Specialist institutions of this type sometimes discourage public access but here, with the client’s positive endorsement, the architects strove to make the building feel as accessible as possible.
This is evident immediately upon entering the three-level foyer which connects entrances on the north and south sides of the building. If externally the building’s brickwork carapace lends it the air, in the words of the architect, of an ‘urban castle’, defending the delicate music-making from traffic noise, the split-level foyer with its timber lining is a warm, welcoming space for students, staff and public to mingle. A café, looking out onto campus gardens, reinforces the informal, convivial atmosphere. With its generous processional stair, reminiscent in a less formal way of a grand opera house staircase, the foyer links together the Conservatoire’s signature performance spaces: a 500-seat orchestral concert hall, a smaller recital hall, organ studio, ‘black box’ experimental room and the Eastside Jazz Club.
The technical challenges posed by these spaces were significant, particularly within the finite constraints of the site’s relatively small footprint and the University’s budget. Each of them required a different acoustic treatment to suit their size and intended programme of music, which in turn influenced all aspects of the design, necessitating an exceptional level of architectural, environmental and acoustic integration. The client is delighted with the quality of these spaces and the flexibility they provide both for public performances and the Conservatoire’s day-to-day teaching and recording activities.
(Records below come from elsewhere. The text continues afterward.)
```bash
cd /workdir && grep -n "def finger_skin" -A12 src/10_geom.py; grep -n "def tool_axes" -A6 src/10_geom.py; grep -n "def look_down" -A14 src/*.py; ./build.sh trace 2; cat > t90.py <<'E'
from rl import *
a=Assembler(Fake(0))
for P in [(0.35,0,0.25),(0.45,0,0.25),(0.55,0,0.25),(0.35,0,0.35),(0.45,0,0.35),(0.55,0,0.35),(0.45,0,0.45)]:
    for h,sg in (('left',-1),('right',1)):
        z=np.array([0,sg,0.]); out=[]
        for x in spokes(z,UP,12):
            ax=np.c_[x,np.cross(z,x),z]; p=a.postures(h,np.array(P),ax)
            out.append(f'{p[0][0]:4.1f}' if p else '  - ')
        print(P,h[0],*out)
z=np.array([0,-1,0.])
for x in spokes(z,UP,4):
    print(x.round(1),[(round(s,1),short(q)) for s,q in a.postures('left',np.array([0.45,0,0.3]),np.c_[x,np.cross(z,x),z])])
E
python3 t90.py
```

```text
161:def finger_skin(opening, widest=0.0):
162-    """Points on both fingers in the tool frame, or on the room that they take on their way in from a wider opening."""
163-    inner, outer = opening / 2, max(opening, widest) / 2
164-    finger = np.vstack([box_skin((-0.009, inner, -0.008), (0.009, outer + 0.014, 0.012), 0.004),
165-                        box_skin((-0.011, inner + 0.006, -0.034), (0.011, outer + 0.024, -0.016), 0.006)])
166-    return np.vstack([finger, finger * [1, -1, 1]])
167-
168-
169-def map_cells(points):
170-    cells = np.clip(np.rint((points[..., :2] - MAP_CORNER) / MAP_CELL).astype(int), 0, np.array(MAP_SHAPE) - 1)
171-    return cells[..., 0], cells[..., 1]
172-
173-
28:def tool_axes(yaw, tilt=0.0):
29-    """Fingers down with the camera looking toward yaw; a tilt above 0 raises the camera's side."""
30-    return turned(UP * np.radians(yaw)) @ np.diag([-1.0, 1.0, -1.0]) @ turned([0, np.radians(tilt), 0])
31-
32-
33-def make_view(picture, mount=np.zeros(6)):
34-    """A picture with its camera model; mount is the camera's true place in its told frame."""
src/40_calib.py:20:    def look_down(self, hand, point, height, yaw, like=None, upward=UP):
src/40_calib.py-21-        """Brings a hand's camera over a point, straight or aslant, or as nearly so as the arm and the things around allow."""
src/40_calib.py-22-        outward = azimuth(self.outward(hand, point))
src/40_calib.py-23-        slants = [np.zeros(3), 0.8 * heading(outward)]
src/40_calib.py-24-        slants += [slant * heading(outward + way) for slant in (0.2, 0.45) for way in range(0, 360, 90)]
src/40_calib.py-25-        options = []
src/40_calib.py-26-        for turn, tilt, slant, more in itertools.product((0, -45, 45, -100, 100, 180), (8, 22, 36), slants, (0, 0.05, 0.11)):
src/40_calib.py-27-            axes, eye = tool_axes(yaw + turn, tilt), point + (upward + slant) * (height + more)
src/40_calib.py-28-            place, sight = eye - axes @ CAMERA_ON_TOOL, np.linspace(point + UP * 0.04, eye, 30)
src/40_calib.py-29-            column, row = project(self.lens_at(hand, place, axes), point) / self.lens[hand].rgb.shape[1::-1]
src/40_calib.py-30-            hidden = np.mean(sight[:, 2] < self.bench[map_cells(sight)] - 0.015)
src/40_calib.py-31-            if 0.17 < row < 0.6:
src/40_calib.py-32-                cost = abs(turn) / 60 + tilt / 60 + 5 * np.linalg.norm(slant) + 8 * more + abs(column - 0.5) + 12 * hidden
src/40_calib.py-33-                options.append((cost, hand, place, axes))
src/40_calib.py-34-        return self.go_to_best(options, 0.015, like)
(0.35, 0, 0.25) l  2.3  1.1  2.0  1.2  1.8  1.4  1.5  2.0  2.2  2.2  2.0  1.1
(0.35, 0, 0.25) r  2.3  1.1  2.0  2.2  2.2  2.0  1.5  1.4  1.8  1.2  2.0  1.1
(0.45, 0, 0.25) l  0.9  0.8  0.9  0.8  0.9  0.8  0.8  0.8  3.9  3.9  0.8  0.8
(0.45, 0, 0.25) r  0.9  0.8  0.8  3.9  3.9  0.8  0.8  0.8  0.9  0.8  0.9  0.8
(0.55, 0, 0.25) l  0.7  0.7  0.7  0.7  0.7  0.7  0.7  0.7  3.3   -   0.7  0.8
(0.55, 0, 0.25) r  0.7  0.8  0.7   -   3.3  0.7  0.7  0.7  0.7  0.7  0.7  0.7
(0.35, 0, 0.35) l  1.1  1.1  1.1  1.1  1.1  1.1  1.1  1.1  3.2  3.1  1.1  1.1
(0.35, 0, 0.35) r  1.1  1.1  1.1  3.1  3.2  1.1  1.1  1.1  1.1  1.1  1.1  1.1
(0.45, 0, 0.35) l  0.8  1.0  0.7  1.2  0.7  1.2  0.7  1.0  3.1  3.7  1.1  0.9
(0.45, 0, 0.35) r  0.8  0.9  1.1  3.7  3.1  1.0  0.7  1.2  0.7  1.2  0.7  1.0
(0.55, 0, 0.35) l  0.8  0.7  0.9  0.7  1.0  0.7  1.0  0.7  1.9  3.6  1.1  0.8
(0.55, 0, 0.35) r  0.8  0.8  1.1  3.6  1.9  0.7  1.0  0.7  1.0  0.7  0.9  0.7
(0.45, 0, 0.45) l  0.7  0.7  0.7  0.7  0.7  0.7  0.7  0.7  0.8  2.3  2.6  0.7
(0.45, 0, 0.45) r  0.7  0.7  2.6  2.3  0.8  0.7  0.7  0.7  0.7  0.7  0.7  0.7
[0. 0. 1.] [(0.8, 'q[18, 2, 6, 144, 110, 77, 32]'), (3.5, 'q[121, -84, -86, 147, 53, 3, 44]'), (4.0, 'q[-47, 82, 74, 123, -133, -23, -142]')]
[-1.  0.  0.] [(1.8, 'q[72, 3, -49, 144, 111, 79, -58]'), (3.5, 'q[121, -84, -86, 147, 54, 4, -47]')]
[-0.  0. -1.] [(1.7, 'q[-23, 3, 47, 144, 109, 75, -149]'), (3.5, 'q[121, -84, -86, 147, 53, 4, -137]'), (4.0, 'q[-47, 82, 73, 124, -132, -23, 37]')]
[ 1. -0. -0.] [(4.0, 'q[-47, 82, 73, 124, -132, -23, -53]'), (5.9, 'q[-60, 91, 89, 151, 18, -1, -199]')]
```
Pride of place is given to the orchestral hall, where in common with the other venues and the foyer, a delicately detailed timber panel system, developed with the acoustic consultant, was adopted. Higher up, the corrugated timber gives way to an alternating rhythm of timber verticals and black geometric ripples, again determined by acoustic considerations, producing an aesthetically pleasing pattern that gives the hall a serene gravitas.
Upper floors, the more private realm of students and staff, accommodate practice rooms, sound laboratories, classrooms and recording studios, a finer grain of spaces that had to be carefully reconciled with the large volume of the concert hall extending upwards from below.
The architectural choreography of the Conservatoire’s complex brief and its range of different spaces has been handled with a deft touch - clear testimony to the close collaboration of architect and client team, producing a building that not only enhances the school’s educational reputation but is surely destined to become one of Birmingham’s most actively used and cherished public venues.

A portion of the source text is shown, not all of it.